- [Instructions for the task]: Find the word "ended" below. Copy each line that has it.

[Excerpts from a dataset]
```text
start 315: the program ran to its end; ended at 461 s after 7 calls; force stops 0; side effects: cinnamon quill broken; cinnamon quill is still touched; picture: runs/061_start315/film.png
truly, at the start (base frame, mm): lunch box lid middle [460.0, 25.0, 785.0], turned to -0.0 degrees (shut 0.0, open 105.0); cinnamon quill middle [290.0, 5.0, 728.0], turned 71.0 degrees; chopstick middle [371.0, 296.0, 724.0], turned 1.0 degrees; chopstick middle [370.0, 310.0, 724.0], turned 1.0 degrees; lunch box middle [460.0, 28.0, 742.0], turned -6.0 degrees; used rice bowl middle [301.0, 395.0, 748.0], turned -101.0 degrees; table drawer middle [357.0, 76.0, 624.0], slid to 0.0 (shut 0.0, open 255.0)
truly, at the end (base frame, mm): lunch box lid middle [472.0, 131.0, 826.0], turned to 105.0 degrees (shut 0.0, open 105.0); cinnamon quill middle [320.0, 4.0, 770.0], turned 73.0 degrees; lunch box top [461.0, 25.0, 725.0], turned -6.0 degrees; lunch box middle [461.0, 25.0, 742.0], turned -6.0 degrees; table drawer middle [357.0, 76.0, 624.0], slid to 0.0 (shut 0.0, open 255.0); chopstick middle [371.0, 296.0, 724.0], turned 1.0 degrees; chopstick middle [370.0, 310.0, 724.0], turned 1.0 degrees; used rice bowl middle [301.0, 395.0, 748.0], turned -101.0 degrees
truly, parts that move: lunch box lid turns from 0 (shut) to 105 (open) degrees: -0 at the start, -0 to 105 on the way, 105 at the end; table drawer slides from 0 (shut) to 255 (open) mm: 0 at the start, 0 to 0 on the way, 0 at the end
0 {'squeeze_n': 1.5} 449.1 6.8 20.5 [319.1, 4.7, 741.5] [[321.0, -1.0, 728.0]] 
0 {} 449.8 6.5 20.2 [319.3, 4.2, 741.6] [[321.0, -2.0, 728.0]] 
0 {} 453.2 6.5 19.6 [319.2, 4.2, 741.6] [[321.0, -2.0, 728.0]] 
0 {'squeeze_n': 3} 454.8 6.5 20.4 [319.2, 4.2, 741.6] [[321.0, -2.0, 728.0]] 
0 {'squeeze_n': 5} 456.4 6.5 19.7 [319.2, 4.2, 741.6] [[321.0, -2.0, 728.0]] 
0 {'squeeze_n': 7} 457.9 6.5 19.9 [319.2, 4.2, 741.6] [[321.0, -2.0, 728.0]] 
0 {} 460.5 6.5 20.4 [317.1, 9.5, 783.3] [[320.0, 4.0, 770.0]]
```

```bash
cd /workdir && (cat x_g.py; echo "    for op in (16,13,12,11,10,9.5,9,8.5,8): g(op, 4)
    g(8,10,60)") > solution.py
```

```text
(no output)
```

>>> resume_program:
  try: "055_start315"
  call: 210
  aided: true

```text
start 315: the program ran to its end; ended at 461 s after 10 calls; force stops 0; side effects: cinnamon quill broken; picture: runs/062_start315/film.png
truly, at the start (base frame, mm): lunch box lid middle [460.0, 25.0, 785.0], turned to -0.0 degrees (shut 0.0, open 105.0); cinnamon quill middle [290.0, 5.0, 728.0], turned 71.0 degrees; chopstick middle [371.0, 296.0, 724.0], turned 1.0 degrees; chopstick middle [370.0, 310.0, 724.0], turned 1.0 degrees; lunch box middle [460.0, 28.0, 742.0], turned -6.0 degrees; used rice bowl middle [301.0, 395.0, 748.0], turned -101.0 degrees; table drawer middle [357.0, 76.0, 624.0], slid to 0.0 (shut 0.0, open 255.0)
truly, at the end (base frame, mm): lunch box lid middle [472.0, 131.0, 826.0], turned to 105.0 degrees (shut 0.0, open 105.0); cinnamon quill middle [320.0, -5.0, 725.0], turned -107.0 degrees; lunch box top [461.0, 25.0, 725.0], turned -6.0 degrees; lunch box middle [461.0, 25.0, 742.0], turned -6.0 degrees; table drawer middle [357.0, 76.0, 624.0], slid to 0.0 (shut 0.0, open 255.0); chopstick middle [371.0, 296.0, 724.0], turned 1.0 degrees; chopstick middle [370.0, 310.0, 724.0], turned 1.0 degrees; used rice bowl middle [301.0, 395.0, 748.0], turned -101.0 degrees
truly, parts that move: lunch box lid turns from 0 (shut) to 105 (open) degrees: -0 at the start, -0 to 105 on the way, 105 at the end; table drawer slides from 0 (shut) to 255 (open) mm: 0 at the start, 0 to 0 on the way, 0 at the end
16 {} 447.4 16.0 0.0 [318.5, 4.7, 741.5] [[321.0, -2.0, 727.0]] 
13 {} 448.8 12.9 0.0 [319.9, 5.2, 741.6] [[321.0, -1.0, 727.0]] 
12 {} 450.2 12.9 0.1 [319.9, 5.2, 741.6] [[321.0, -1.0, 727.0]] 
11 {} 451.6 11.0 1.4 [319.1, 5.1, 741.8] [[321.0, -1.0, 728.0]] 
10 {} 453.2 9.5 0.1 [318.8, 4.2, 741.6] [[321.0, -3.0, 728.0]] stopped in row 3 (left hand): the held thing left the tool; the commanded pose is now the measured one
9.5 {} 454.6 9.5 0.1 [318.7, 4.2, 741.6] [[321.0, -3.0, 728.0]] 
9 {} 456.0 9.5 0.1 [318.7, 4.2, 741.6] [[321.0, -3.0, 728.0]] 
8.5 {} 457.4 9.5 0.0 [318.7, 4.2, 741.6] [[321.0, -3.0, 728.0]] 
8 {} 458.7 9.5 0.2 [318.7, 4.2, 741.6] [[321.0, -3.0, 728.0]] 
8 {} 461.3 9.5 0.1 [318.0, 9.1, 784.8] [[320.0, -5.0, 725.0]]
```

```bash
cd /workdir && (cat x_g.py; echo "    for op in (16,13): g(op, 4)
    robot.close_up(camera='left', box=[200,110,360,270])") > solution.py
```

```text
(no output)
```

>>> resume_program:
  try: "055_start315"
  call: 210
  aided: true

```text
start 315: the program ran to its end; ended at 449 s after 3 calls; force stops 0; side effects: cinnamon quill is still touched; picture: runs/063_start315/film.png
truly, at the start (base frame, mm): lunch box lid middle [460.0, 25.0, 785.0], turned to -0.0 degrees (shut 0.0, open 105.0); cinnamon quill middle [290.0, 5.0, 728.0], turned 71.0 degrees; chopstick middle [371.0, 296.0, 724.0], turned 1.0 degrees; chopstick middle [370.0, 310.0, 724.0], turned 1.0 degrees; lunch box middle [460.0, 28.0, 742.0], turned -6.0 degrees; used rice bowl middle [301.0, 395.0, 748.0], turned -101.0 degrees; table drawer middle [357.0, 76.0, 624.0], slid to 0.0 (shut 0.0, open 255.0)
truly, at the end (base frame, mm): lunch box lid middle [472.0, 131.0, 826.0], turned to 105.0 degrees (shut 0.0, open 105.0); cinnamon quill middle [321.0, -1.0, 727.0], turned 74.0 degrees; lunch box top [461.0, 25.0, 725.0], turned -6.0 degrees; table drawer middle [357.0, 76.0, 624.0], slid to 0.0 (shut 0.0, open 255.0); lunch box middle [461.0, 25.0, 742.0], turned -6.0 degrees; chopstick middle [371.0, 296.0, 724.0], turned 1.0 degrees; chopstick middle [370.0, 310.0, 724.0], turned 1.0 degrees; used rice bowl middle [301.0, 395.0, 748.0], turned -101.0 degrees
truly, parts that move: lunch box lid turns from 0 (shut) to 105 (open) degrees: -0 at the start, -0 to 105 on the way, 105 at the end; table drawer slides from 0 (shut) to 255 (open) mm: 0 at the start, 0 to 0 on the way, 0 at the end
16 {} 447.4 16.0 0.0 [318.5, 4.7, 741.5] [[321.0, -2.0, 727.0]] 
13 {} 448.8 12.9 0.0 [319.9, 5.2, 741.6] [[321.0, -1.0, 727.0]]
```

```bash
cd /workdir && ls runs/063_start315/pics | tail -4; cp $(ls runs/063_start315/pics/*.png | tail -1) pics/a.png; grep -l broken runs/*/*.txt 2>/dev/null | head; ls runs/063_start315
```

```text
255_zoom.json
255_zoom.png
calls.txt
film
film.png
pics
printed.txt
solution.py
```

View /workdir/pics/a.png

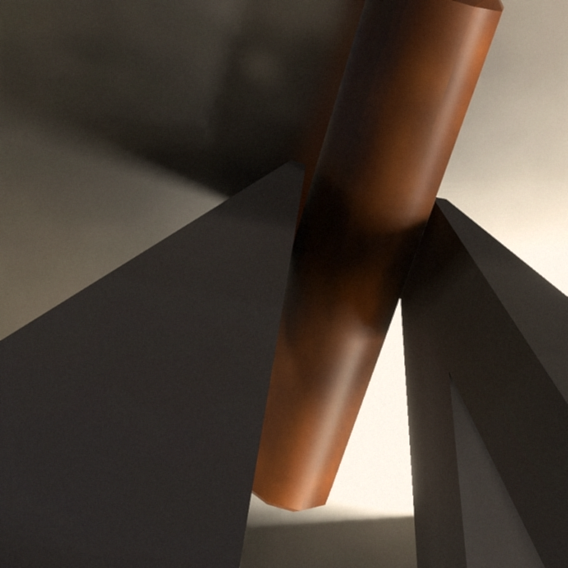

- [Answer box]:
start 315: the program ran to its end; ended at 461 s after 7 calls; force stops 0; side effects: cinnamon quill broken; cinnamon quill is still touched; picture: runs/061_start315/film.png
start 315: the program ran to its end; ended at 461 s after 10 calls; force stops 0; side effects: cinnamon quill broken; picture: runs/062_start315/film.png
start 315: the program ran to its end; ended at 449 s after 3 calls; force stops 0; side effects: cinnamon quill is still touched; picture: runs/063_start315/film.png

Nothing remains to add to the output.